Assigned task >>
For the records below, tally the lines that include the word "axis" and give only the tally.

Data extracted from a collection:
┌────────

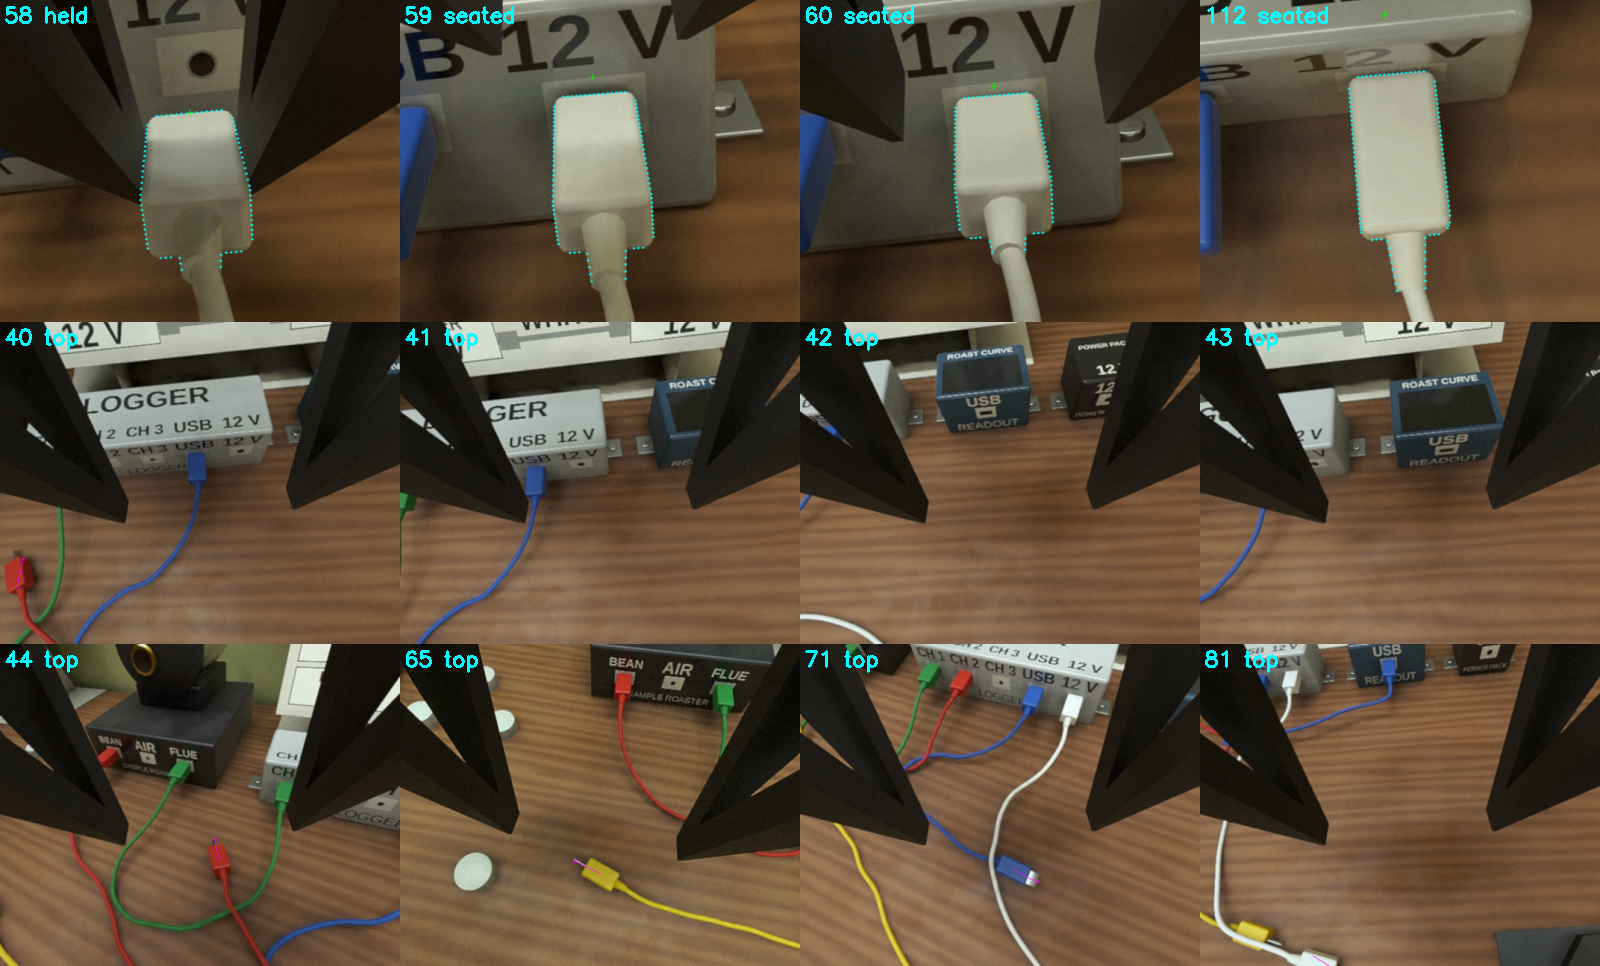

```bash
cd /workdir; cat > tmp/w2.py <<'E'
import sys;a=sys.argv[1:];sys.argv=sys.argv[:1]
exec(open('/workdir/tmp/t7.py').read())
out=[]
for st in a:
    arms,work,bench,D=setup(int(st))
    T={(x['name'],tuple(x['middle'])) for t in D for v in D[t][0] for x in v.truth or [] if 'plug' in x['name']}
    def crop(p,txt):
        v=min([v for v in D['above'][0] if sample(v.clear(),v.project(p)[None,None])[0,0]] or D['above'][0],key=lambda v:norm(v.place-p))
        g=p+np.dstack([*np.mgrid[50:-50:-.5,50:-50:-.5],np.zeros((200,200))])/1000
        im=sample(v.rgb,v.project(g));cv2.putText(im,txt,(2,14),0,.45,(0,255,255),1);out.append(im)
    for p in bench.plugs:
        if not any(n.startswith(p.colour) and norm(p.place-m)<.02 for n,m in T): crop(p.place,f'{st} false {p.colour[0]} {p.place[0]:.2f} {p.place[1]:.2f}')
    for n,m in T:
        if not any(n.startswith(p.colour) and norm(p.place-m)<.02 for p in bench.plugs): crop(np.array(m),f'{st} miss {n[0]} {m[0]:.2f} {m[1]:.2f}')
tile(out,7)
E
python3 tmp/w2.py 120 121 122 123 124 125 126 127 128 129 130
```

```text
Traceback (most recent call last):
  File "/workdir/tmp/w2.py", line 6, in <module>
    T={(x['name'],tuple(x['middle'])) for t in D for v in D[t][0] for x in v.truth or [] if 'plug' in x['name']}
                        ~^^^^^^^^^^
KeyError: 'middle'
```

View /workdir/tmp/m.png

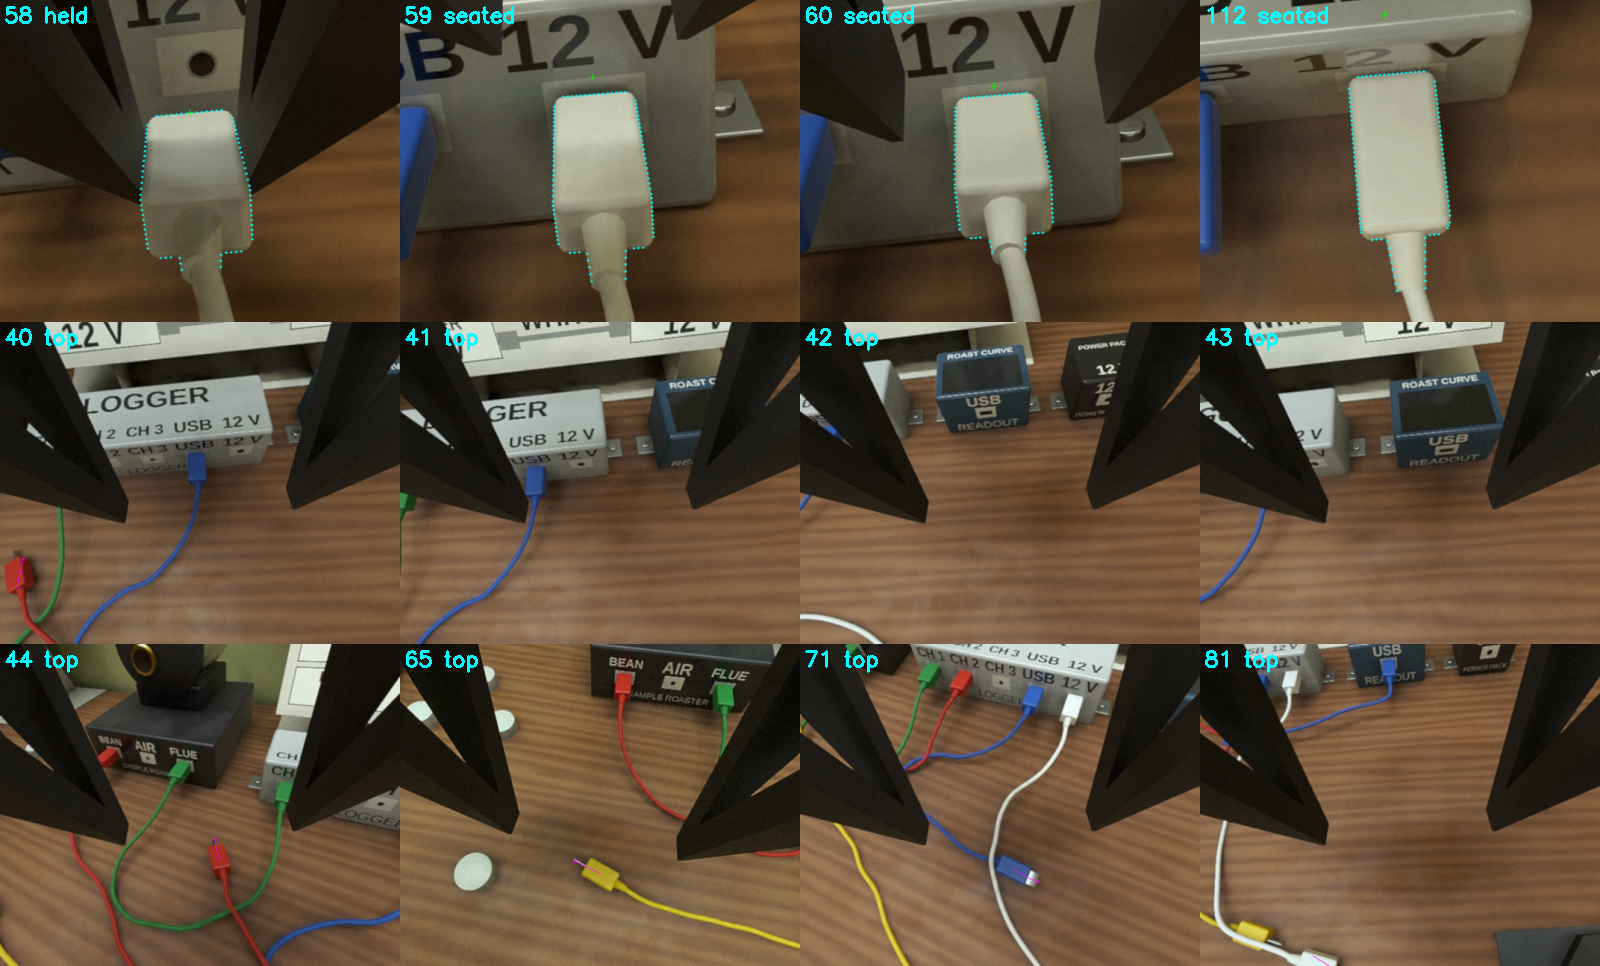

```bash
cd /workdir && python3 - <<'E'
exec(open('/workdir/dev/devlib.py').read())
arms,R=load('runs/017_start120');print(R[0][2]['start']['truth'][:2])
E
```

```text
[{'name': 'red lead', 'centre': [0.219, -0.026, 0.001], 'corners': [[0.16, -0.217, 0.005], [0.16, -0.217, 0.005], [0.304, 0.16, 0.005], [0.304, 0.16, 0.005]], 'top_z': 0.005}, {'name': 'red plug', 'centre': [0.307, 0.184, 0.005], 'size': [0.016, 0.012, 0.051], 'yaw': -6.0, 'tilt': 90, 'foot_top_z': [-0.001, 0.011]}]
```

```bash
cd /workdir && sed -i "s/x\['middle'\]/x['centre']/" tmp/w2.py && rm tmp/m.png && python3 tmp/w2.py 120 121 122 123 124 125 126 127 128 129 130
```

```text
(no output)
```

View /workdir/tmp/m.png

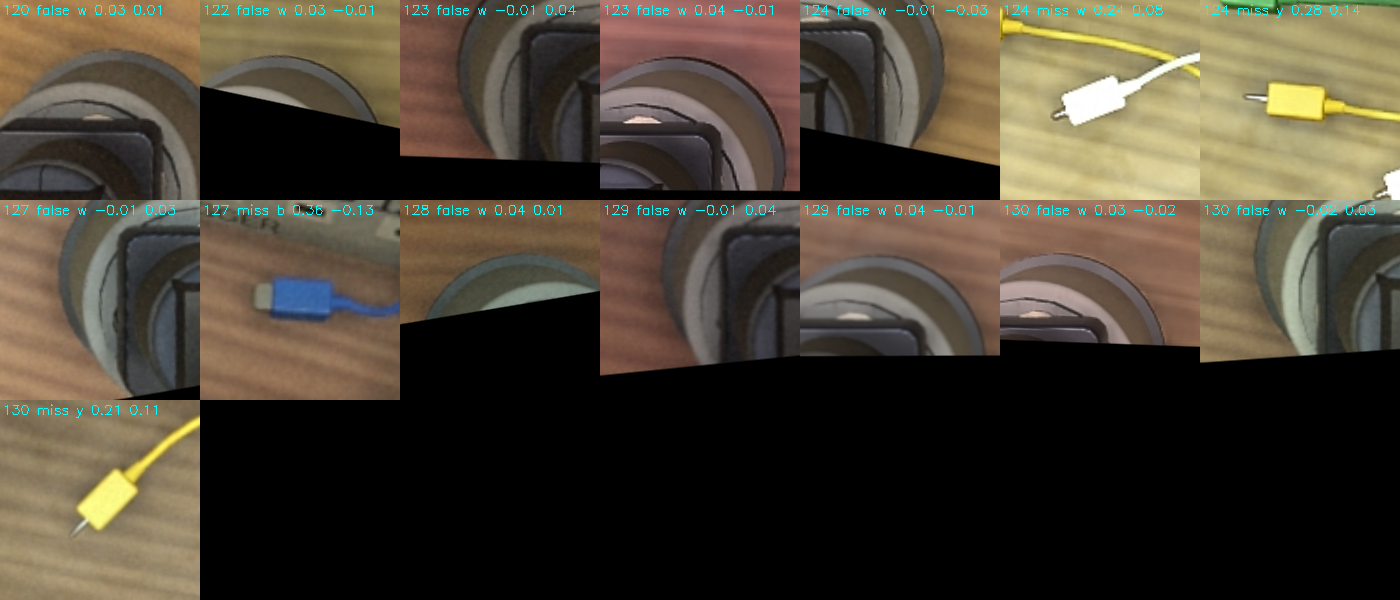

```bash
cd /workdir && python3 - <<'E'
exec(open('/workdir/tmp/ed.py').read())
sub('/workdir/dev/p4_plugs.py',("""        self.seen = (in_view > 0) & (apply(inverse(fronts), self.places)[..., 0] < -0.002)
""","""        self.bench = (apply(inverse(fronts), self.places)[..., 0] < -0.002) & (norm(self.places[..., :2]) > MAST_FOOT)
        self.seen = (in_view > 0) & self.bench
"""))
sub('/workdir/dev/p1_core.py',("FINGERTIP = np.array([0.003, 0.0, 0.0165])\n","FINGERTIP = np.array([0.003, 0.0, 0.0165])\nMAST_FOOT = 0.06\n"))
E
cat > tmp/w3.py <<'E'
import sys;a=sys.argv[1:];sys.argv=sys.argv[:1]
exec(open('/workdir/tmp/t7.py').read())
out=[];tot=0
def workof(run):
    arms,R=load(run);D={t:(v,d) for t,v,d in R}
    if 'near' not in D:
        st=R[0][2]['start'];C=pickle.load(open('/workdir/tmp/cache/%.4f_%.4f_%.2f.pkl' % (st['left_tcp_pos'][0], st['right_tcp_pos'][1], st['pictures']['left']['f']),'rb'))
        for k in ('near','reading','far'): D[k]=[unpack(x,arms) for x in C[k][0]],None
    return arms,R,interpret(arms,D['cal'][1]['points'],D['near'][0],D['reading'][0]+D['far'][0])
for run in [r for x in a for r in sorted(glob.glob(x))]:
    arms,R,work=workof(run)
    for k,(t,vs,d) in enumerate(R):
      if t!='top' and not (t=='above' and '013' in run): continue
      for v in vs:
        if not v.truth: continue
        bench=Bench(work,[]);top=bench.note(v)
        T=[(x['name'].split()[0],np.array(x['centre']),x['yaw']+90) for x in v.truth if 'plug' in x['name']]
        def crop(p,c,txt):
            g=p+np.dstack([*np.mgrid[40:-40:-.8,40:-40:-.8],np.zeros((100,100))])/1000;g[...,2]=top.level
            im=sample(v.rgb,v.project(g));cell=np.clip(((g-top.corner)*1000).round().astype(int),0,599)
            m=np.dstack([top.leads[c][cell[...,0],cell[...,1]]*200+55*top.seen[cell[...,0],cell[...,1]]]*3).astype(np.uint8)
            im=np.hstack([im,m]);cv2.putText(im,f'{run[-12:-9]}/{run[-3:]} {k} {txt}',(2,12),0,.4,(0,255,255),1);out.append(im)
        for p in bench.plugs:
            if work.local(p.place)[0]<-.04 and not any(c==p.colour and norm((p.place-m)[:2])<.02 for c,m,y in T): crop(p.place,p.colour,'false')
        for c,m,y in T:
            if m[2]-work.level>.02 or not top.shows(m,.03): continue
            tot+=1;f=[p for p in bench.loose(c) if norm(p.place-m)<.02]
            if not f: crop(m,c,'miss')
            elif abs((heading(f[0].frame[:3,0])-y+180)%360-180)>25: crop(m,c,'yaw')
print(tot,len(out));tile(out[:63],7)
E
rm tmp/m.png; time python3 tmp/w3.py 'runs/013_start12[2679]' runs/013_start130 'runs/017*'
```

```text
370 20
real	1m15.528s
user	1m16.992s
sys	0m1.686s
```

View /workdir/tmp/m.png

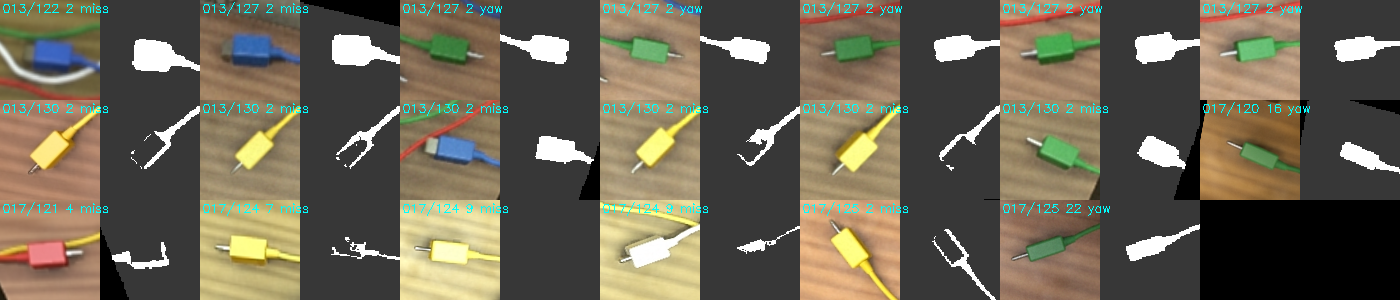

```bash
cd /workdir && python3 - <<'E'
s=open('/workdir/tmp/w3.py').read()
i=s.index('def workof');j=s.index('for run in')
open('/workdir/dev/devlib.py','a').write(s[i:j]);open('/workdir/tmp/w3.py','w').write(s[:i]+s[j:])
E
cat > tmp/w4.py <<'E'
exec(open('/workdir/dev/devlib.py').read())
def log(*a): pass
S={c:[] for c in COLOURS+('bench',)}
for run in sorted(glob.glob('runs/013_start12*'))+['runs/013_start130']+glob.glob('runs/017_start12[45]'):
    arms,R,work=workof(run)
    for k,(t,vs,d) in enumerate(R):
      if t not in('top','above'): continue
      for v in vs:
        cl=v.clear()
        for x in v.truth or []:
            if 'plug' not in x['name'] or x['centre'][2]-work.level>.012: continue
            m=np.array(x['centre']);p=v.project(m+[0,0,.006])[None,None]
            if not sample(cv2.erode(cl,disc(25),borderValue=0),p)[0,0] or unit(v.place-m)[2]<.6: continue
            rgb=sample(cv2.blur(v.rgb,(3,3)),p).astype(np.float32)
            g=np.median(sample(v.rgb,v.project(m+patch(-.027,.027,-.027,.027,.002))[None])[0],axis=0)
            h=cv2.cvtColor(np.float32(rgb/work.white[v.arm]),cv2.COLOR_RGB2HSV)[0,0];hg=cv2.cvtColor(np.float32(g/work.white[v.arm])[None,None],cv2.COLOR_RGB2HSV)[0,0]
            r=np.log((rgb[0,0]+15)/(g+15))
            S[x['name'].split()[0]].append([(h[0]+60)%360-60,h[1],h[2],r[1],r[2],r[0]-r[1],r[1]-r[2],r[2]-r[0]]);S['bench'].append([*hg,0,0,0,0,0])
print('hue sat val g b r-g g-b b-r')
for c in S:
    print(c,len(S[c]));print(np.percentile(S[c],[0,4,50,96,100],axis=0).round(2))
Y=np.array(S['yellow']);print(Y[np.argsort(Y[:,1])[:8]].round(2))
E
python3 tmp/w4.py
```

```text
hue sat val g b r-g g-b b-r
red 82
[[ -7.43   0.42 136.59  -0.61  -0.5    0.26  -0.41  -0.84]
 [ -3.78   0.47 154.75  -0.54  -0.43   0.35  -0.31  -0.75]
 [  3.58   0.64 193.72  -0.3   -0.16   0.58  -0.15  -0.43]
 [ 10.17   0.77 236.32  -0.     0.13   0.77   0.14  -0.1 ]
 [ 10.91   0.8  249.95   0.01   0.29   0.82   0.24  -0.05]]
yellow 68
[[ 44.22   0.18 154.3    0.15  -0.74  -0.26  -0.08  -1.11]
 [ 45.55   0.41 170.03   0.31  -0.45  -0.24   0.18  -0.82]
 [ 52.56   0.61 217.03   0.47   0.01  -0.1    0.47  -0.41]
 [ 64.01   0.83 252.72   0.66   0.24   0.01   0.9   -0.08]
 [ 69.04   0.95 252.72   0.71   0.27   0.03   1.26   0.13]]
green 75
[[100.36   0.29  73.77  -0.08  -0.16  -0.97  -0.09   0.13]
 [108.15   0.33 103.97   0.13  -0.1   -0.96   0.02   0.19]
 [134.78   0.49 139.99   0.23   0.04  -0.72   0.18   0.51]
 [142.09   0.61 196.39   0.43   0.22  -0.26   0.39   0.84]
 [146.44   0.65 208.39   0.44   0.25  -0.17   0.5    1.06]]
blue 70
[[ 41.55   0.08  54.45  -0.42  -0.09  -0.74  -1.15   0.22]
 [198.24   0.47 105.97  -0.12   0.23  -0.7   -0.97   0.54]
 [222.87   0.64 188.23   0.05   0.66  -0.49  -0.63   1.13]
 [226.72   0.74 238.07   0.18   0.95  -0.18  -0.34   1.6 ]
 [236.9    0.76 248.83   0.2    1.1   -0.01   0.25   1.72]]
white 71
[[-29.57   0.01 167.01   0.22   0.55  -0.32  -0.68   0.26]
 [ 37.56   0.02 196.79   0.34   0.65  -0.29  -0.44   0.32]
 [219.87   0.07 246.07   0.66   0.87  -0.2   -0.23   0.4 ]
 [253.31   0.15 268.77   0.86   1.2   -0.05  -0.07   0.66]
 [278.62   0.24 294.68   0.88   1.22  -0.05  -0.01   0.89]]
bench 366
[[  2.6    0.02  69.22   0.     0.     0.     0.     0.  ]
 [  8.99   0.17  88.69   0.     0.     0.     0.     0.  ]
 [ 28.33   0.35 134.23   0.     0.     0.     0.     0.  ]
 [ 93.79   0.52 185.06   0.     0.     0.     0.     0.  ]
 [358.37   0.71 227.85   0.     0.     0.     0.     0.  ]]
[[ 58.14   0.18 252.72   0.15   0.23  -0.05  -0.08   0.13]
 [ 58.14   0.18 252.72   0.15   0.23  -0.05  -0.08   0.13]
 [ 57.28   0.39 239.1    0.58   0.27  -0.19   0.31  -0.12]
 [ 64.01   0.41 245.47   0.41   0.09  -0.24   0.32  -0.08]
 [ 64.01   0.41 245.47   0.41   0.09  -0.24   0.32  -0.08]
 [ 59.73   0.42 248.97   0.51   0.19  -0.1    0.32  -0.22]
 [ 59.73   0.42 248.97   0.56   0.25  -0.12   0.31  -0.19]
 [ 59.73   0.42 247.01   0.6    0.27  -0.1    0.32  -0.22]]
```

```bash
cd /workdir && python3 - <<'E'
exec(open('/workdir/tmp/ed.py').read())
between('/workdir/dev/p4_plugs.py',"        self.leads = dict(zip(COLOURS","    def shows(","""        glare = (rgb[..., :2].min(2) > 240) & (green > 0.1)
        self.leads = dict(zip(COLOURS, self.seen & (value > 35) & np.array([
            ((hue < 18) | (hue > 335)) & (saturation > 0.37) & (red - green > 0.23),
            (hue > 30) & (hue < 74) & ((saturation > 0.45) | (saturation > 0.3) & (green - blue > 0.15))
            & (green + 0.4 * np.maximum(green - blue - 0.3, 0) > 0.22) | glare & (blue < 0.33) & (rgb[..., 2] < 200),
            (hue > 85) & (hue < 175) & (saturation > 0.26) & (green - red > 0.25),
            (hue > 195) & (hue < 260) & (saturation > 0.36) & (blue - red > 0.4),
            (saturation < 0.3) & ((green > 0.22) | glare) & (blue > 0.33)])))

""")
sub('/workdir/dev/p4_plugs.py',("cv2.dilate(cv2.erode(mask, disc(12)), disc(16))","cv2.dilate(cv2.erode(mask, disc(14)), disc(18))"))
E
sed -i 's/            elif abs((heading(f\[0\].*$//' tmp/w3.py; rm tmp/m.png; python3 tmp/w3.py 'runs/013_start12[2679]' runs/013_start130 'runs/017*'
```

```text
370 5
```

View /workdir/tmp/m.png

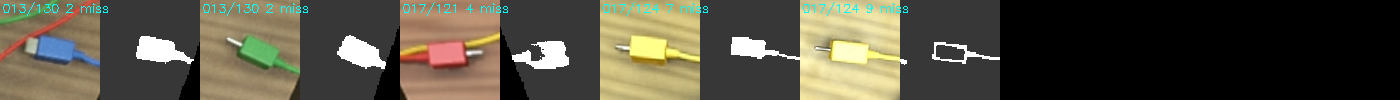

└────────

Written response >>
2